The successful implementation of a real‐world study hinges on identifying the population that would most benefit from a given therapy or intervention. Identifying a clinically relevant anchor point in time is critical, as it establishes the temporality between potential confounders, the exposure, and the outcome. Historical controls differ from contemporaneous controls in terms of timing for cohort entry. A contemporaneous control arm can be created if all of the RWD was generated on or after the first patient receiving the study agent was enrolled. To account for any potential temporal changes in disease treatment or outcomes, contemporaneous control cohorts are preferable to historical controls. Constructs such as race and ethnicity merit additional care in the design and analysis of studies to generate RWE. The use of race or ethnicity and decisions regarding the representation of those who provide these data should be informed by an understanding of the community's interest in seeing themselves in the results, while respecting privacy concerns.
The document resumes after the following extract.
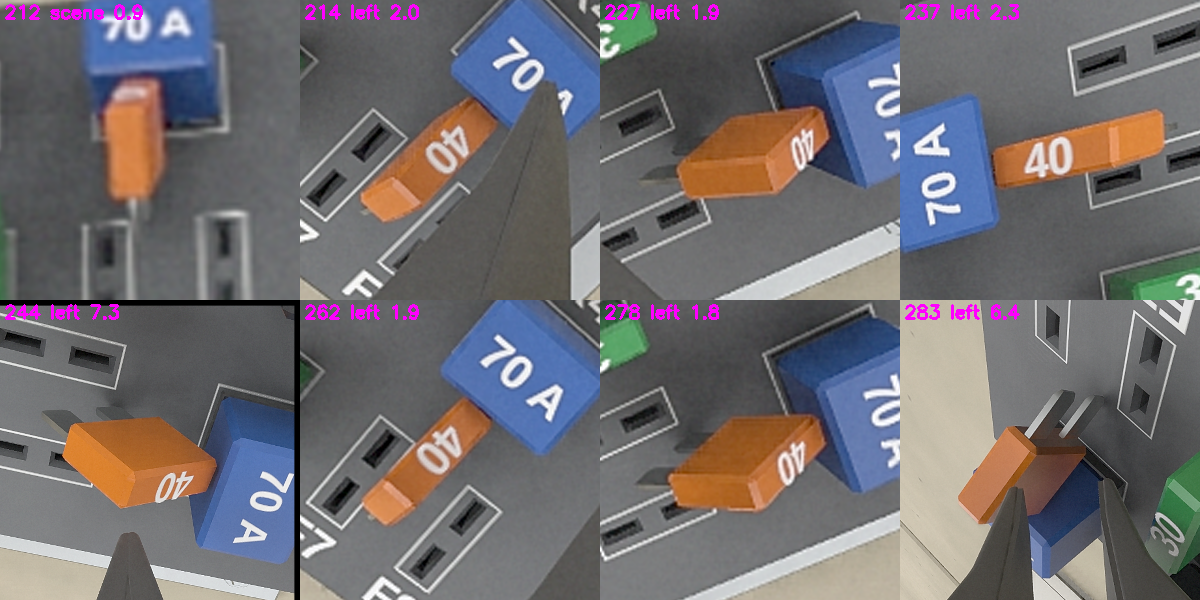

As best practices are evolving in this area [36], researchers are advised to seek up‐to‐date expert guidance on measurement, analysis, and reporting of race or ethnicity [37].
Outcome definitions of RWD studies refer to the specific endpoints or measures that are used to evaluate the effectiveness or safety of a particular intervention or exposure in the study population. Selecting a clinical outcome measure in the real‐world assessment of medicine effectiveness and safety involves careful consideration of disease or condition factors and data sources [38]. Outcome definitions described in the CIOMS report include clinical, patient‐reported, surrogate, and economic outcomes. Composite endpoints, with two or more component endpoints, are often used as study endpoints when the individual events included in the score are rare, and/or when it makes biological and clinical sense to group them. Using composite endpoints in RWD studies confers advantages by amalgamating multiple, related outcomes. Selecting the appropriate exposure definition is critical in the real‐world assessment of medicine effectiveness and safety. The “as‐started” exposure definition, which is analogous to the intention‐to‐treat principle in RCTs, follows patients from the start of their treatment until the end of follow‐up, regardless of treatment discontinuation [39]. This exposure definition answers the clinical question of whether to initiate a medicine versus another; it is about the intent of treatment initiation. In the time‐varying exposure definition, patients are followed from a cohort entry point, and their exposure status is allowed to vary over time.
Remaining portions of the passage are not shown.